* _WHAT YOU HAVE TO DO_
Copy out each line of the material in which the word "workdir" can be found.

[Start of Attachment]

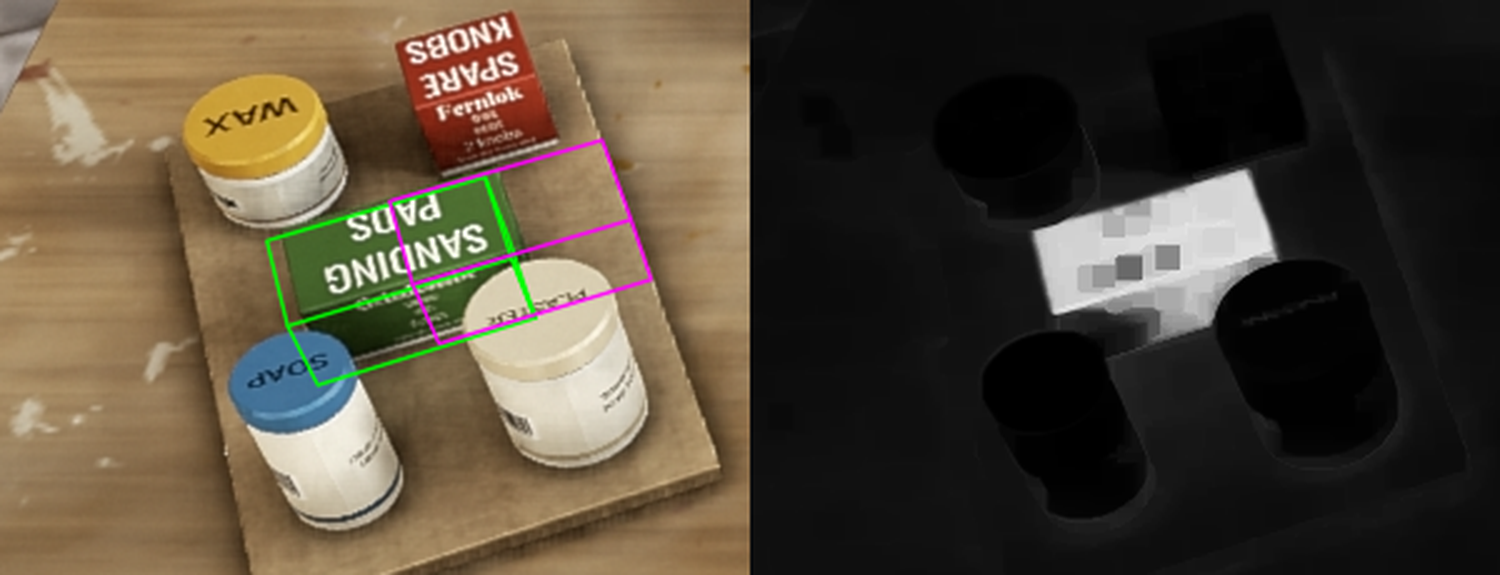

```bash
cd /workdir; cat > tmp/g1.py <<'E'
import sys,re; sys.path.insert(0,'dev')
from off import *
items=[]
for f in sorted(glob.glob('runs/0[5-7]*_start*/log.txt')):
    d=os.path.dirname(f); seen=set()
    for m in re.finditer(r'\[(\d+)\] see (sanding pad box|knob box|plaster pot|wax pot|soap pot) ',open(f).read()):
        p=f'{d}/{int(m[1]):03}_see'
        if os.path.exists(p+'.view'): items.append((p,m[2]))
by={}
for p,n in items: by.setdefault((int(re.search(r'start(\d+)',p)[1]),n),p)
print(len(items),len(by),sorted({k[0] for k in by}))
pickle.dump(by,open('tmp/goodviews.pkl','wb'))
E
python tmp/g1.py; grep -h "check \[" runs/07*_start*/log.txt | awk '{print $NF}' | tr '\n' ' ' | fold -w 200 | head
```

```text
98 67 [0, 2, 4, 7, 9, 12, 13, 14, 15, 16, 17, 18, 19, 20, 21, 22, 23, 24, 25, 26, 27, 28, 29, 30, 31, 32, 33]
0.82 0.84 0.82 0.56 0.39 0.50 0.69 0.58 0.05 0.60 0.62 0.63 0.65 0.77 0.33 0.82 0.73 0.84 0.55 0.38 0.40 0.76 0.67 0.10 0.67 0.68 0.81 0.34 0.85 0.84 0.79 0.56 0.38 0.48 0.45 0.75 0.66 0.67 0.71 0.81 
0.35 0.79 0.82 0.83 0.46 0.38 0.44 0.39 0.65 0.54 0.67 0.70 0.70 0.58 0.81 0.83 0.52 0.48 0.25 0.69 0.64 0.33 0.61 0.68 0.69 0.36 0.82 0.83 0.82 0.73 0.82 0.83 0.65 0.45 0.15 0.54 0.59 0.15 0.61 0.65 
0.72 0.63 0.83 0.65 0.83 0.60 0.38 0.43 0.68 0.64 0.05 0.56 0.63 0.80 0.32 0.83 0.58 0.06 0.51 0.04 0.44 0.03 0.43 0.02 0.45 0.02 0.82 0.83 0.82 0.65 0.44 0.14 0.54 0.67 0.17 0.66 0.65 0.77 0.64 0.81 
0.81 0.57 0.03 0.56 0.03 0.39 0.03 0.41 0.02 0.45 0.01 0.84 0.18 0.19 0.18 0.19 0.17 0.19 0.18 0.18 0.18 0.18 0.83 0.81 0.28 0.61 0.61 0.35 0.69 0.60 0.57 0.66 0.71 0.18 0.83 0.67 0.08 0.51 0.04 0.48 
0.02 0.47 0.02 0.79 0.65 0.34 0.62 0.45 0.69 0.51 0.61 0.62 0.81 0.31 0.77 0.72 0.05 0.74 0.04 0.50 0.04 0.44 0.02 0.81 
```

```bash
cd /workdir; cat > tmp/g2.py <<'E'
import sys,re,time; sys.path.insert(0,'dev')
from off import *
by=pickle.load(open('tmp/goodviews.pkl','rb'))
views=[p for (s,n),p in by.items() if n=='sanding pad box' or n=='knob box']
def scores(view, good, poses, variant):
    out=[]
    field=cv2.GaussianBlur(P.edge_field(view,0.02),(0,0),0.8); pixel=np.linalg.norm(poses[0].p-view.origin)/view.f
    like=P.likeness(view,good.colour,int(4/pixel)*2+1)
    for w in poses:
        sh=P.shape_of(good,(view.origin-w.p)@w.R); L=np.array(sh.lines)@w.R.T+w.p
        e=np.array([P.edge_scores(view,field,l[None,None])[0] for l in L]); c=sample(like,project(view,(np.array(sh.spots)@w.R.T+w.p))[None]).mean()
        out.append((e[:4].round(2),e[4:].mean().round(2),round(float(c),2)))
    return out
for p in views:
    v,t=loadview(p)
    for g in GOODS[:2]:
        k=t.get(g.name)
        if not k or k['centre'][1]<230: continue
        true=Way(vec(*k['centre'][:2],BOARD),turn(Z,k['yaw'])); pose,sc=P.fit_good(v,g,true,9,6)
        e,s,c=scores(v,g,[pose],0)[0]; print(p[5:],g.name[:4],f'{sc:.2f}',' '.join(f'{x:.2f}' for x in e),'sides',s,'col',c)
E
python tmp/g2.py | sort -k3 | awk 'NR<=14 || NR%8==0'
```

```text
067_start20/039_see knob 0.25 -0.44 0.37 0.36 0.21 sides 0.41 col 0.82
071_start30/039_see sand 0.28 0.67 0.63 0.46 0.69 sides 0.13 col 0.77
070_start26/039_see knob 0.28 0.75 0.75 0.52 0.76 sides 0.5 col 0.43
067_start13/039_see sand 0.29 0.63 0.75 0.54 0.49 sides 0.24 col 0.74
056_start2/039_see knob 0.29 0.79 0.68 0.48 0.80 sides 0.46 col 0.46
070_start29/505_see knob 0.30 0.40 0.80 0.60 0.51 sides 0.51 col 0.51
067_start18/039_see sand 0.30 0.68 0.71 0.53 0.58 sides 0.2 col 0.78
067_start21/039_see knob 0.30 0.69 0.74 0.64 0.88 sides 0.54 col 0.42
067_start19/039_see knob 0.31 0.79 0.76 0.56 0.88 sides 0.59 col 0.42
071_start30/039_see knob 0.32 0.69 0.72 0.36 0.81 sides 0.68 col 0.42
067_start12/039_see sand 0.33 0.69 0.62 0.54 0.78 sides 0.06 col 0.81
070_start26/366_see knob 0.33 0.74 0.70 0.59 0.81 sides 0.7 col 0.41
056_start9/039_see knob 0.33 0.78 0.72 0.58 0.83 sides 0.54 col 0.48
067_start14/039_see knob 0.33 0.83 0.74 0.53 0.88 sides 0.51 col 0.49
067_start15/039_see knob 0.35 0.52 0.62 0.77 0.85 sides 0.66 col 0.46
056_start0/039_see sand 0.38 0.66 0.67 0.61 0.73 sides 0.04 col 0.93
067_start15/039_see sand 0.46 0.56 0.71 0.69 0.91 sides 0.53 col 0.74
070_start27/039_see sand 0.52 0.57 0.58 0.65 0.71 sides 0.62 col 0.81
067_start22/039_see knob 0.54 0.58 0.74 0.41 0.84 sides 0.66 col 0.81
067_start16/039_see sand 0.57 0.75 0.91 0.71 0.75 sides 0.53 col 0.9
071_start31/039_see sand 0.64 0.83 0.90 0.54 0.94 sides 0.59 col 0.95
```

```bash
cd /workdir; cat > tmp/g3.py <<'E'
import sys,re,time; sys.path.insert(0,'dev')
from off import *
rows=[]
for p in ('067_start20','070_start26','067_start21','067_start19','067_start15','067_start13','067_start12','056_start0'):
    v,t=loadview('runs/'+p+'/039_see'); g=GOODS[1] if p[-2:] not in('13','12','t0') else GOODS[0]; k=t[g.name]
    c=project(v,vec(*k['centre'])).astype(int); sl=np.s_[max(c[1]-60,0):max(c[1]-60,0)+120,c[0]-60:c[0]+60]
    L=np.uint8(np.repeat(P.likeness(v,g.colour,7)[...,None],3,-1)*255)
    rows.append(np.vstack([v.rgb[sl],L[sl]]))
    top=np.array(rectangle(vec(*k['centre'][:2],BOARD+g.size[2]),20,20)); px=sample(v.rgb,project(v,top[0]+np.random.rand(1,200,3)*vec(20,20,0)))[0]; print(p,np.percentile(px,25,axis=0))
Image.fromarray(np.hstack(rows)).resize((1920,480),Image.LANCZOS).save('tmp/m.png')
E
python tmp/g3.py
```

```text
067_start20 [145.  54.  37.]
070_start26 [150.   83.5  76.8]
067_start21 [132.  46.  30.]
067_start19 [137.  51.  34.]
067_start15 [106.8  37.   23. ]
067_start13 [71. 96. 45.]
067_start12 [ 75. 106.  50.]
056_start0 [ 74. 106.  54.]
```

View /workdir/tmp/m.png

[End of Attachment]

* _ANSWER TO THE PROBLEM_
cd /workdir; cat > tmp/g1.py <<'E'
cd /workdir; cat > tmp/g2.py <<'E'
cd /workdir; cat > tmp/g3.py <<'E'
View /workdir/tmp/m.png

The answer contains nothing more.